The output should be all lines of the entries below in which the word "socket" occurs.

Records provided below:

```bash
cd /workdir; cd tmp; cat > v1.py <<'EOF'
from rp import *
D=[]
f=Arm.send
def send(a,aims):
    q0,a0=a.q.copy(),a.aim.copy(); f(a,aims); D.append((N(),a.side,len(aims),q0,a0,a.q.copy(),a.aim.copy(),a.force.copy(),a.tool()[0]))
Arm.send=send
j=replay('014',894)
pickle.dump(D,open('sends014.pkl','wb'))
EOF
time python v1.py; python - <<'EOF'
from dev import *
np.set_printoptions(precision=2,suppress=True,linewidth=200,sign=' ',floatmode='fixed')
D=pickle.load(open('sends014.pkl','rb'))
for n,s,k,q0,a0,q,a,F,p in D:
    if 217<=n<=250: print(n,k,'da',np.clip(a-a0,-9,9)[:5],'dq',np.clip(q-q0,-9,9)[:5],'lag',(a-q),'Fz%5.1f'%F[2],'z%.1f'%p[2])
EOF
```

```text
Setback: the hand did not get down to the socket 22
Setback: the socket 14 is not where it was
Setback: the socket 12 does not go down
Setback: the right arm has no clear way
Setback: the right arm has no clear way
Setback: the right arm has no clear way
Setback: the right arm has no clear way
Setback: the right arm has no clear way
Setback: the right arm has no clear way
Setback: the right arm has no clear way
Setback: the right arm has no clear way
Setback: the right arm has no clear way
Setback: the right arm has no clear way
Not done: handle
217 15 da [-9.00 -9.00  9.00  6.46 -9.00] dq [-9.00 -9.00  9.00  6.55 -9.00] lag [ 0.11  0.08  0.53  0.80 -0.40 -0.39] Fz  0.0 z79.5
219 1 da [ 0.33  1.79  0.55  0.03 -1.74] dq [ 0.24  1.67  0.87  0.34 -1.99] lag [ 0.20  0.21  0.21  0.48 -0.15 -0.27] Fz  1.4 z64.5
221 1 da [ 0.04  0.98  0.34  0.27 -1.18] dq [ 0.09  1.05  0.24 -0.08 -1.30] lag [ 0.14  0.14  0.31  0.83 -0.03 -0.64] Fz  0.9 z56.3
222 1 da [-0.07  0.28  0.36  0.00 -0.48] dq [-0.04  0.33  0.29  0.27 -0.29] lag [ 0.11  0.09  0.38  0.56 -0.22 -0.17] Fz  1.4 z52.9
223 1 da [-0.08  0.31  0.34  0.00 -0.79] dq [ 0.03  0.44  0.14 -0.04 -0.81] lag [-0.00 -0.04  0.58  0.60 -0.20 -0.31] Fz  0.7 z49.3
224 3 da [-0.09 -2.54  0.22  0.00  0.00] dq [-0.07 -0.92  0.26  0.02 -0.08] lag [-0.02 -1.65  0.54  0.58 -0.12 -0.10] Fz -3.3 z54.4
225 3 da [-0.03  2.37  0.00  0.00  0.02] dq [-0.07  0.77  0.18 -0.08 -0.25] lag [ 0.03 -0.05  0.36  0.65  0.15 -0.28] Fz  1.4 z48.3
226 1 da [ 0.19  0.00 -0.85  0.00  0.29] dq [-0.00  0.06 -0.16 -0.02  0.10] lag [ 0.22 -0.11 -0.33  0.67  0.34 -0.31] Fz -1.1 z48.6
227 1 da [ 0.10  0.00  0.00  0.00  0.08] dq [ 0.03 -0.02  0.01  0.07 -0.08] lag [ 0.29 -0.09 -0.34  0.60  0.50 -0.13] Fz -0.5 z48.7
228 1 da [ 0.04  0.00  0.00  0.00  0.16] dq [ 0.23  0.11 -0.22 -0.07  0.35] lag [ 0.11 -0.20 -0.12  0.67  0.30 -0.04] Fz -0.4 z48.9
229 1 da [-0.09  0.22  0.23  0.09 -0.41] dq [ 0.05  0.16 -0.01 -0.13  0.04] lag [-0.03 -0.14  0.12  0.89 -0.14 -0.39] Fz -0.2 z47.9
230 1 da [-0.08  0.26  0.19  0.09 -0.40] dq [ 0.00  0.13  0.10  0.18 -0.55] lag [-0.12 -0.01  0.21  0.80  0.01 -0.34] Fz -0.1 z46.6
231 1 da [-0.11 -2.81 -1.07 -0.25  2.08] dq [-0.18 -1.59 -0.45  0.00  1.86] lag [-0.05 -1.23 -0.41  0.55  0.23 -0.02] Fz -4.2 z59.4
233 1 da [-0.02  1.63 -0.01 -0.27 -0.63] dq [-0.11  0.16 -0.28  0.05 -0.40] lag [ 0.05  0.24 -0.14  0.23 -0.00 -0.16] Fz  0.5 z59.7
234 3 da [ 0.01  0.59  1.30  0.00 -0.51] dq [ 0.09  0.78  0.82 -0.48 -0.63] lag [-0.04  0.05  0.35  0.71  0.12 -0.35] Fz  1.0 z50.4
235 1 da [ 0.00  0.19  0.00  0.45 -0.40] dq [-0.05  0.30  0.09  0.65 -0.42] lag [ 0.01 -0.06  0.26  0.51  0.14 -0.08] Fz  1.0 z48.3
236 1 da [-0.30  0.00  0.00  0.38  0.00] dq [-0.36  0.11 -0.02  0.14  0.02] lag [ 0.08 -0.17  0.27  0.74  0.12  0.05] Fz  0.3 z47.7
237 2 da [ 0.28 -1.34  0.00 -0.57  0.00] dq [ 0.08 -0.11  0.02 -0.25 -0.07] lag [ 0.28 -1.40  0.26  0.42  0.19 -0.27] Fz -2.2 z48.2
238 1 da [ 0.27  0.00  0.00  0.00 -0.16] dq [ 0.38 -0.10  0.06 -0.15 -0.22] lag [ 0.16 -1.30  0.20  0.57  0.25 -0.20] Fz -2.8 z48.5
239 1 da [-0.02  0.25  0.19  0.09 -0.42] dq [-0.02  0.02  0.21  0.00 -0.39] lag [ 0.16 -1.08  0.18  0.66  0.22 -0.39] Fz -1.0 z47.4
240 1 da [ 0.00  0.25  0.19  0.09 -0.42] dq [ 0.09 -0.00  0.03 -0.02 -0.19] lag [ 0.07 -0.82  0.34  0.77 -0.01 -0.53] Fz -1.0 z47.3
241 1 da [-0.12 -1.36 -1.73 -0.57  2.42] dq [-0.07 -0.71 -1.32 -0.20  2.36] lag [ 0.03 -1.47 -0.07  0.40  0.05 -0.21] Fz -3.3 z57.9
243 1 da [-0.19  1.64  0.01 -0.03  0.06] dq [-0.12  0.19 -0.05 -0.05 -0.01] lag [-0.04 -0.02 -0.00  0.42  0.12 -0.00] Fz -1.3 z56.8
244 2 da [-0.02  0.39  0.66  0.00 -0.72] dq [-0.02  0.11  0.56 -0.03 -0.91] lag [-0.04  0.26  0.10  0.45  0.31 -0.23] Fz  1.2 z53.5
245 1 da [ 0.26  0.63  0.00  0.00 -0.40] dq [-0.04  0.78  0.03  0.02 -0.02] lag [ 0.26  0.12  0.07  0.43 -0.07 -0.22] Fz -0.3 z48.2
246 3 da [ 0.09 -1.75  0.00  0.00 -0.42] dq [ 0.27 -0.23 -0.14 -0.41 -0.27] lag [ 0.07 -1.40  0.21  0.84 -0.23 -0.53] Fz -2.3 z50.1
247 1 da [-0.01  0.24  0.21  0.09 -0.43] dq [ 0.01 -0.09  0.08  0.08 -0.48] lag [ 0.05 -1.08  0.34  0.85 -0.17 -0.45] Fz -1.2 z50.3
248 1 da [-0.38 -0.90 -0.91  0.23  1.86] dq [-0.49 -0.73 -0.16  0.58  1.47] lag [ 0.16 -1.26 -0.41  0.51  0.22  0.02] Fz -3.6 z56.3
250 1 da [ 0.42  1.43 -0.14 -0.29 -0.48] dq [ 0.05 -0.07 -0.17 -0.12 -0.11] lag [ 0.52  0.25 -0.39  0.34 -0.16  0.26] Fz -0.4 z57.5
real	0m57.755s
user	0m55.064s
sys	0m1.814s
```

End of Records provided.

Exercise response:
Setback: the hand did not get down to the socket 22
Setback: the socket 14 is not where it was
Setback: the socket 12 does not go down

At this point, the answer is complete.